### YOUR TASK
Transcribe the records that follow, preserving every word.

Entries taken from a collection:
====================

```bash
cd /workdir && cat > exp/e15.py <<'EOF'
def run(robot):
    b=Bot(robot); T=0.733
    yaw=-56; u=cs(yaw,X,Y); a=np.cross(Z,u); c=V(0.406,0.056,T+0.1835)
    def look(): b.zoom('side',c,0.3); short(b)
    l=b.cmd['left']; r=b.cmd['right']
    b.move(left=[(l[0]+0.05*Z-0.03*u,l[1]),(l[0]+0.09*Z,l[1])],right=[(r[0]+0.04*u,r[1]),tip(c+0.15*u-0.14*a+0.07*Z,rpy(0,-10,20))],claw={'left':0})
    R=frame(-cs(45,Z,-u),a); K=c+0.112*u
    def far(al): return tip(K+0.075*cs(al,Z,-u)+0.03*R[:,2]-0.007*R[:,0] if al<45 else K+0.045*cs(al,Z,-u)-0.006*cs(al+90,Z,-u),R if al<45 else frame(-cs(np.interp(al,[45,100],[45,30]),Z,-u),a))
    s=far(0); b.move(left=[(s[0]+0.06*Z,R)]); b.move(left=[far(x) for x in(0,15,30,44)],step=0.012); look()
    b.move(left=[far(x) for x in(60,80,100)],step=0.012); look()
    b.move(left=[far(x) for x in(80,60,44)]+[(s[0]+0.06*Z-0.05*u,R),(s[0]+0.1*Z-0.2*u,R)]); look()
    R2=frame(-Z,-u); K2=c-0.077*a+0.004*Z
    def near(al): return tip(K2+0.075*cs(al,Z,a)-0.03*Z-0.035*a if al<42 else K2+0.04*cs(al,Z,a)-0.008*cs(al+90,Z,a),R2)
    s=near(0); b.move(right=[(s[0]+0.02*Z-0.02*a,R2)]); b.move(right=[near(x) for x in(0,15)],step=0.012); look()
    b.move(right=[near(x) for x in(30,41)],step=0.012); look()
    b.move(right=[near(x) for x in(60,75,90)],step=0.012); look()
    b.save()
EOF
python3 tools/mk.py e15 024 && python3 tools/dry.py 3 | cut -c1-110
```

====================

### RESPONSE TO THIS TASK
```bash
cd /workdir && cat > exp/e15.py <<'EOF'
def run(robot):
    b=Bot(robot); T=0.733
    yaw=-56; u=cs(yaw,X,Y); a=np.cross(Z,u); c=V(0.406,0.056,T+0.1835)
    def look(): b.zoom('side',c,0.3); short(b)
    l=b.cmd['left']; r=b.cmd['right']
    b.move(left=[(l[0]+0.05*Z-0.03*u,l[1]),(l[0]+0.09*Z,l[1])],right=[(r[0]+0.04*u,r[1]),tip(c+0.15*u-0.14*a+0.07*Z,rpy(0,-10,20))],claw={'left':0})
    R=frame(-cs(45,Z,-u),a); K=c+0.112*u
    def far(al): return tip(K+0.075*cs(al,Z,-u)+0.03*R[:,2]-0.007*R[:,0] if al<45 else K+0.045*cs(al,Z,-u)-0.006*cs(al+90,Z,-u),R if al<45 else frame(-cs(np.interp(al,[45,100],[45,30]),Z,-u),a))
    s=far(0); b.move(left=[(s[0]+0.06*Z,R)]); b.move(left=[far(x) for x in(0,15,30,44)],step=0.012); look()
    b.move(left=[far(x) for x in(60,80,100)],step=0.012); look()
    b.move(left=[far(x) for x in(80,60,44)]+[(s[0]+0.06*Z-0.05*u,R),(s[0]+0.1*Z-0.2*u,R)]); look()
    R2=frame(-Z,-u); K2=c-0.077*a+0.004*Z
    def near(al): return tip(K2+0.075*cs(al,Z,a)-0.03*Z-0.035*a if al<42 else K2+0.04*cs(al,Z,a)-0.008*cs(al+90,Z,a),R2)
    s=near(0); b.move(right=[(s[0]+0.02*Z-0.02*a,R2)]); b.move(right=[near(x) for x in(0,15)],step=0.012); look()
    b.move(right=[near(x) for x in(30,41)],step=0.012); look()
    b.move(right=[near(x) for x in(60,75,90)],step=0.012); look()
    b.save()
EOF
python3 tools/mk.py e15 024 && python3 tools/dry.py 3 | cut -c1-110
```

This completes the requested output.